Publié le 15 Sep 2015 - 18:38
TROIS QUESTIONS A BOUBACAR SEYE, PRESIDENT HORIZON SANS FRONTIERE

‘’L’Etat sénégalais a échoué dans le dossier migratoire’’

 

Un Sénégalais de 46 ans a été tué samedi dernier dans un restaurant en Italie, par un homme qui a prémédité son coup. Un meurtre qui vient s’ajouter à une longue liste, depuis le début de l’année. Cette situation exaspère au plus haut point le président d’Horizon Sans Frontière Boubacar Sèye, qui constate la faillite de l’Etat dans le dossier migratoire.

 

Un Sénégalais a encore été tué à l’étranger, quel commentaire cela vous inspire ?

La liste macabre des assassinats des Sénégalais de l’extérieur s’est encore allongée, ce samedi 12 septembre, avec un nouveau crime. Le Sénégalais Mor Sèye, âgé de 46 ans, a été froidement assassiné par un homme qui a préparé son acte.
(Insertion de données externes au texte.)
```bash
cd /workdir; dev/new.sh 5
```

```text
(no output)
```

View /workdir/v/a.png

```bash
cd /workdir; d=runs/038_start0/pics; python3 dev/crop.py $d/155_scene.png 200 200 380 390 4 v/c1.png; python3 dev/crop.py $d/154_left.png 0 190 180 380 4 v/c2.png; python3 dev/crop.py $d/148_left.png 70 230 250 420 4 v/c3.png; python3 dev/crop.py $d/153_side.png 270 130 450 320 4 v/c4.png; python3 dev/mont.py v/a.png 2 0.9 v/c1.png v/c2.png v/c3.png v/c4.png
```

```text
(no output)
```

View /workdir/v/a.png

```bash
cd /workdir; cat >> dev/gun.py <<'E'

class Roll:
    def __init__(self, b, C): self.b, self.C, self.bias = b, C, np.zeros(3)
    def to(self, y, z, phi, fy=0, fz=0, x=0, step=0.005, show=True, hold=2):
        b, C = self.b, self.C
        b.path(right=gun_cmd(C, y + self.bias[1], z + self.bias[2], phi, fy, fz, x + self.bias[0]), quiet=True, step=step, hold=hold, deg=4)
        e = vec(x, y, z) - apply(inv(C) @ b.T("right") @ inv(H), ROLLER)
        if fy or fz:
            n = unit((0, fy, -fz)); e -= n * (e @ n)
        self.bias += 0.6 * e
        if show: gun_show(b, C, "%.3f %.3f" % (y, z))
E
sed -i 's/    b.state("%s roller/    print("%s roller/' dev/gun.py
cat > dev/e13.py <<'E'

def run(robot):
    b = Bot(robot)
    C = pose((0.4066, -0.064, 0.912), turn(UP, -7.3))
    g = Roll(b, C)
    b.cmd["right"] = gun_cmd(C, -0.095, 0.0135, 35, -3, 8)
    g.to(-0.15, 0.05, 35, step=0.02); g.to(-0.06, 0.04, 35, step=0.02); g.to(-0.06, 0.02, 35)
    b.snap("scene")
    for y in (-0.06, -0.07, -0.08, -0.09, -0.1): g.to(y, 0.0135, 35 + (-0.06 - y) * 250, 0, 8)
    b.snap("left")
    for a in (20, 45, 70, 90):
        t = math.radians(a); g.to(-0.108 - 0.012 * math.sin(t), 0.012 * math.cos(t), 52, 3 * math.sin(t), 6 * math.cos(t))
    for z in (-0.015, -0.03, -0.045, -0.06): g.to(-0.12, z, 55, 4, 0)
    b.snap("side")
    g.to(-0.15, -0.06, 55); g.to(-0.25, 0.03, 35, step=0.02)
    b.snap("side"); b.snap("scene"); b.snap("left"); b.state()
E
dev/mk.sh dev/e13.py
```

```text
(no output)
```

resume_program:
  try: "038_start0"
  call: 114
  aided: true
Ce drame nous rappelle le double assassinat de Mor Diop et Modou Samb à Florence, le 13 décembre 2011. Ce crime, que nous condamnons dans les termes les plus fermes, aurait pu s’éviter, si le Sénégal avait maintenu la pression auprès des autorités italiennes. Mais hélas ! Malgré les hommages, les condamnations, les appels au secours, il n’y a jamais eu une enquête sérieuse pour élucider les circonstances de ces drames.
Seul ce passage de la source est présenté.